Half of our life is spent beyond our biological life. Nobody looks at the 40-70 generation; it’s a generation that never existed before. It’s a great talent pool. We never heard of the pay gap, so it was enormous, and with zero maternity entitlements we had years of reduced or no income and now we have no choice but to carry on working.

Few of us have a private pension. It’s untenable. Not to mention the fact that the sad thing about watching yourself becoming invisible is you can start to believe it.

It’s a crisis nobody talks about…

It’s worst than you can imagine. Women over 50 have the highest growing successful suicide rate in the UK. They top the ranks for homelessness in Australia and not surprisingly they undertake the bulk of plastic surgeries in the US.

Why do you think aging women are hit the hardest?

There’s still massive discrimination against non-fertile women. It’s an idea that comes from thousands of years of history: once a woman had children and raised them, she hadn’t really anything else to provide to society. Lifespans were thirty, forty, fifty, sixty years? But now we can live up to 90 or 100, so the preconceived idea that women over fifty have little value is ridiculous in this day and age.

What is your plan?

We need to step up the game. We’ve become influencers; we’re waking people up. We want to become a voice that challenges and changes the narrative. It’s not only for the over 50, even women in their 30s and 40s are searching for role models.

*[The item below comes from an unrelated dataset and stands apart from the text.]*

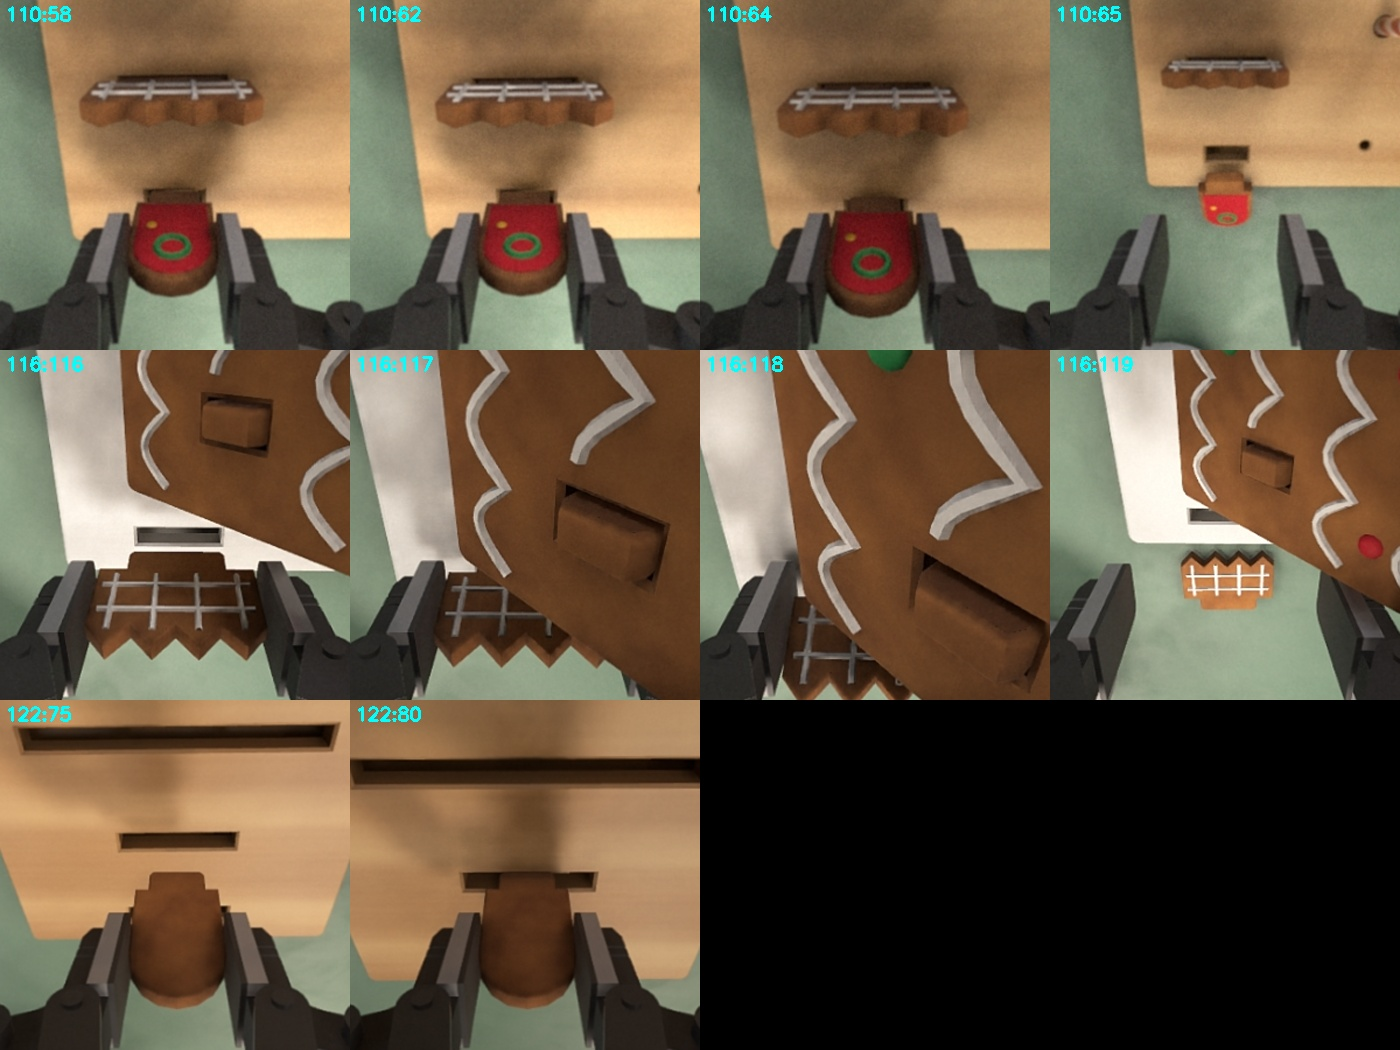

We have to redesign careers, change the discourse. People say men have “returnship” and women “plateau.” We do not plateau, we return after we took care of the family. It’s insulting. We need new tools and languages.

Can you give an example?

We need to start to count raising a family as business experience, not a career break. Raising families gives us leadership, business and time-management skills that cannot be surpassed. Being over 50 means your ideas are no longer wild guesses, they're based on years of empirical evidence. Your hunches now come from highly tuned instincts. And you’ve hit the canvas so many times there isn’t anything you can’t handle.

How have you started to make a change professionally?

I couldn’t find a job in an agency, but this didn’t mean I was not good at my job. The Uninvisibility Project is part activists, part media company and part creative resource. It has a strong team and we talk with top women in the business.

It’s been proven that women over 55 make the best bosses and startups founded by people over 50 are more than 2.2 times more likely to succeed than those with founders in their 30’s.

What drives you mad about the way the market depicts aging women?

The average age in the advertising industry is 33.7 and when you hear this statistic, you think about the creatives. But that’s just one part of the story. You need to take a step back and look at the way the younger generations interpret the market research.

Because the societal imagery starts so young and because there’s not a diverse group (only 5% of people working in marketing are over 50), nobody is interpreting the figures the way we are. They just get us completely wrong.

From what I understand, it’s not only a matter of social justice, but of shaping the future?

With AI, robotics and machine learning about to radically change the world, we need ideas that will benefit everyone and have all voices heard. Analysts talk about a need for lifelong education to prepare us for a future of multiple careers. There’s a massive talent pool of pioneers with practical experience of building the future ready to retrain and show the way. But first they have to see us.

One last question: what are the fringe benefits that come with aging?

The confidence, absolute supreme confidence. I don’t care about what anybody thinks.